Jair Bolsonaro não é meramente um presidente incompetente e desastrado, incapaz de lidar com a maior crise sanitária do último século por falta de conhecimento ou inexperiência em gestão. Ao contrário disso, suas declarações e atos normativos durante a pandemia são parte de uma estratégia de fazer a população se expor ao coronavírus, com objetivos políticos. E o resultado disso é um país com mais de 215 mil mortos, mesmo contando com uma rede universal de saúde pública como o SUS.
O que Bolsonaro faz, portanto, é mais do que crime de responsabilidade. “Se trata de crime contra a humanidade”, diz a jurista Deisy Ventura, especialista na relação entre pandemias e direito internacional. Deisy é doutora e mestre pela Universidade de Paris 1, Panthéon-Sorbonne.
Em entrevista ao jornalista Luis Nassif, da TV CGN, Deisy defendeu que o Brasil não deveria esperar uma providência de autoridades estrangeiras, como o Tribunal Internacional Penal, para punir Bolsonaro.
“O direito brasileiro já tem todos os elementos [para sancionar e afastar Bolsonaro], mas esbarramos na Procuradoria-Geral da República e na Presidência da Câmara, que não leva as representações [a favor do impeachment] adiante. Isso precisa parar. É uma questão de salvar vidas.”

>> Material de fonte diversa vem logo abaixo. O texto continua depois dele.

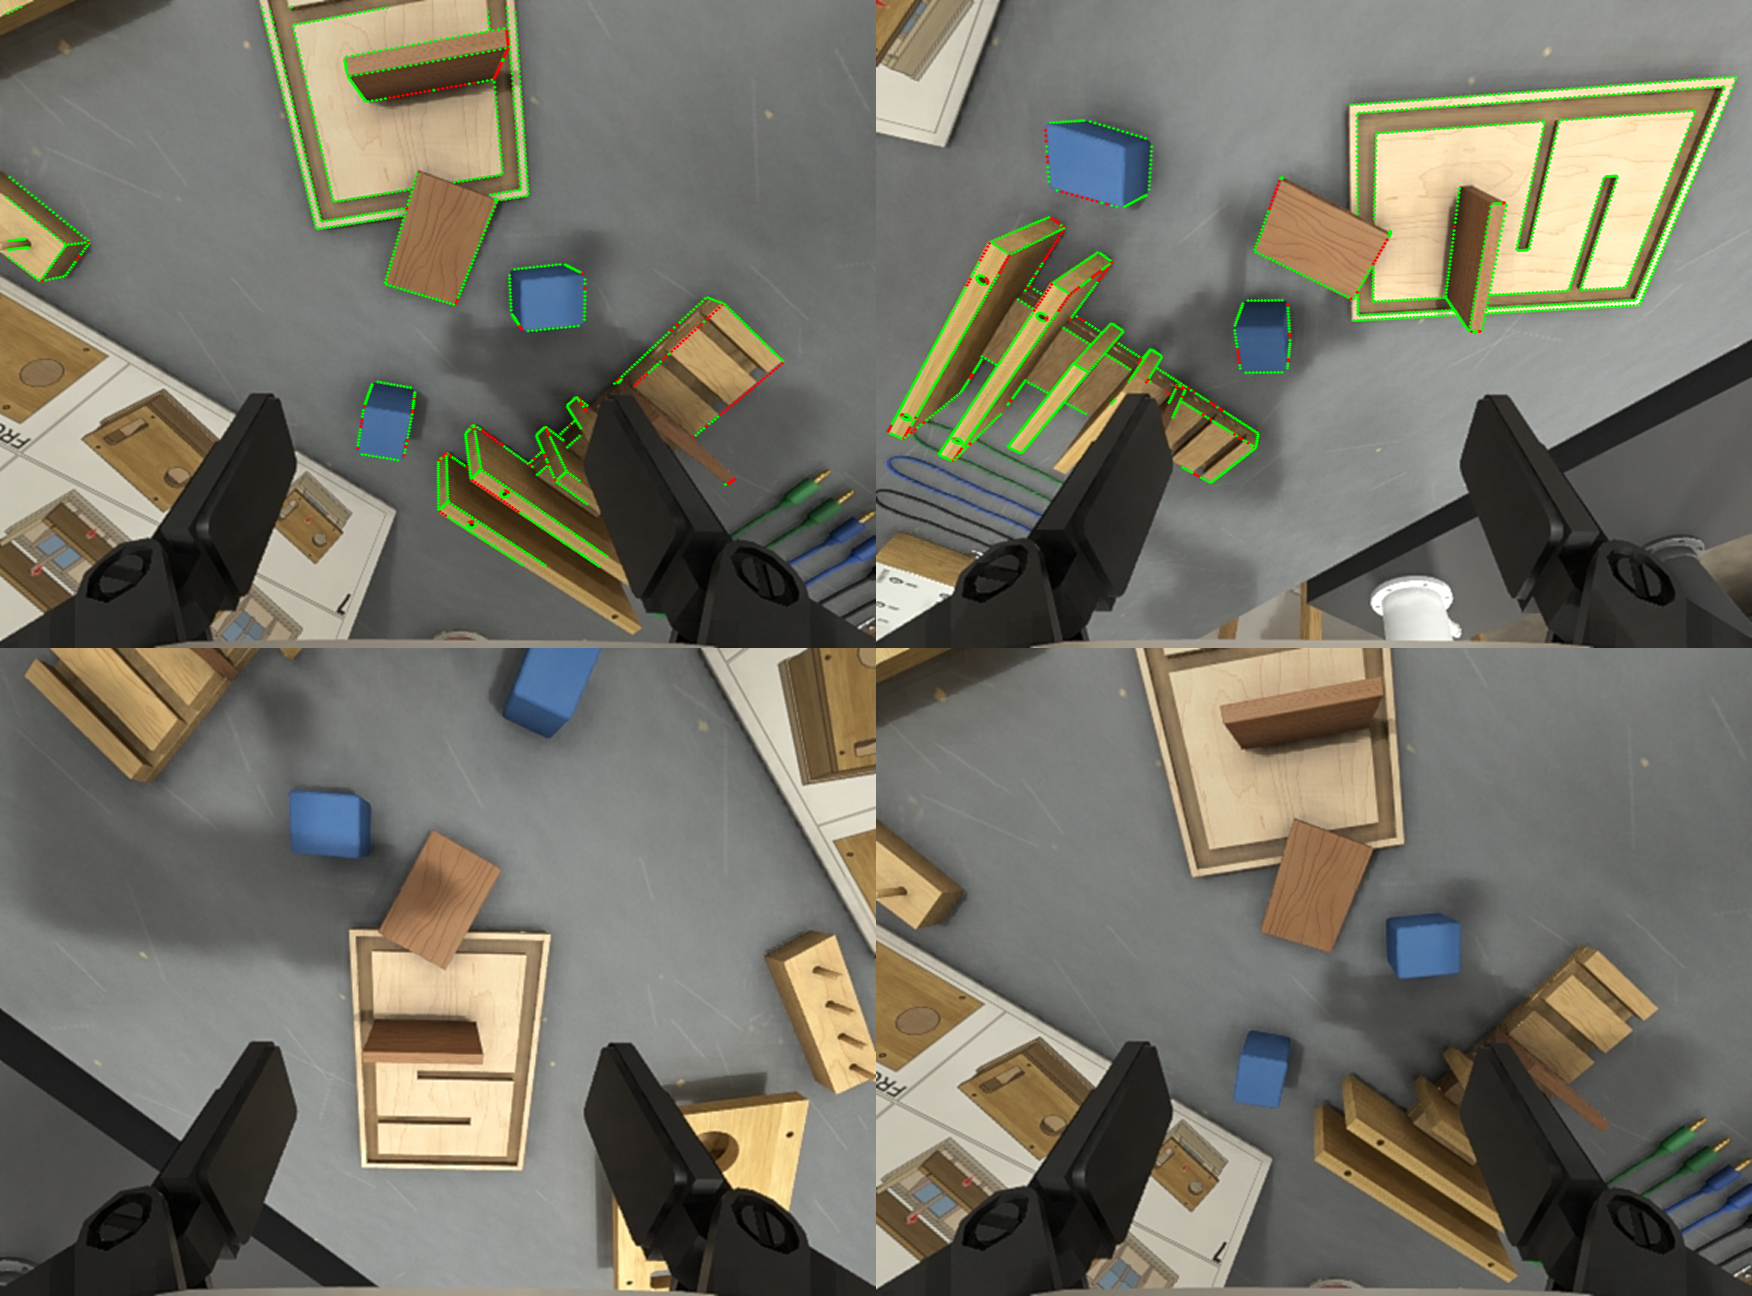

Professora da Faculdade de Saúde Pública da USP, Deisy Ventura faz parte de uma equipe de cientistas políticos, epidemiologistas e advogados que, desde o começo da pandemia, em março de 2020, analisa a relação dos atos normativos publicados oficialmente pelo governo federal, os atos de obstrução aos planos de gestores locais e o discurso negacionista de Bolsonaro.
“Existe uma relação entre eles. O que o presidente fala tem uma correspondência nos atos de obstrução e tem correspondência nos atos normativos. Alguns atos normativos desaparecem no meio da propaganda, mas eles estão lá e precisam ser resgatados porque a gente precisa parar de olhar só o que o presidente fala e olhar o que ele faz. A intencionalidade é claríssima, ele quer disseminar o vírus. Ele quer a retomada econômica, que as pessoas vão trabalhar e aí fica claríssima à incitação à exposição do vírus”, disse.
“Isso precisa ser dito com todas as letras: ele está fazendo sistematicamente uma propaganda contra a saúde pública, que significa encorajar o desrespeito das medidas de saúde pública adotadas pelos governadores e prefeitos, desacreditar autoridades sanitárias, trabalhar contra qualquer estratégica de contenção do vírus (uso de máscara, evitar aglomerações). Ou seja, existe uma estratégia claríssima de impedir, boicotar qualquer campanha de atores sociais, principalmente gestores locais, que busquem conter o vírus”, avaliou.
“O que a gente [no estudo] faz é mostrar essa intencionalidade para que desapareça do debate público essa ilusão de que o presidente é desorganizado, está fazendo isso por acaso. A gente vê claramente o plano de disseminar o vírus o mais rapidamente no Brasil”, comentou.
“Nosso objetivo é avaliar o impacto das normas sobre os direitos humanos, porque o que aconteceu é que, embora a decisão do STF tenha nos salvado da atuação exclusiva do governo federal, ela causou uma inflação normativa, uma judicialização enorme e, neste momento, do ponto de vista jurídico, nós vivemos o caos. Alguém tem que acompanhar essas normas e ver o que vai acontecer com o direito brasileiro. As marcas são profundas.”
O plano de Bolsonaro, de disseminar o vírus na sociedade, encontrou resistência de técnicos do Ministério da Saúde e a solução para o líder de extrema-direita foi esvaziar a Pasta. Daí o processo de militarização conduzido pelo general Eduardo Pazuello, que obedece a todos os pedidos inescrupulosos do presidente, algo que os médicos e ex-ministros Nelson Teich e Luiz Henrique Mandetta se recusaram a fazer.
“O mais importante é que retiraram os sanitaristas, retiraram as pessoas que não seguirão o credo do presidente porque têm formação técnica, porque não trabalham contra a saúde pública. O Pazuello entrou para fazer o serviço sujo, para deixar de lado a nossa tradição em saúde pública. Essa instrumentalização, esse aparelhamento do Ministério da Saúde é significativo”, disse Deisy.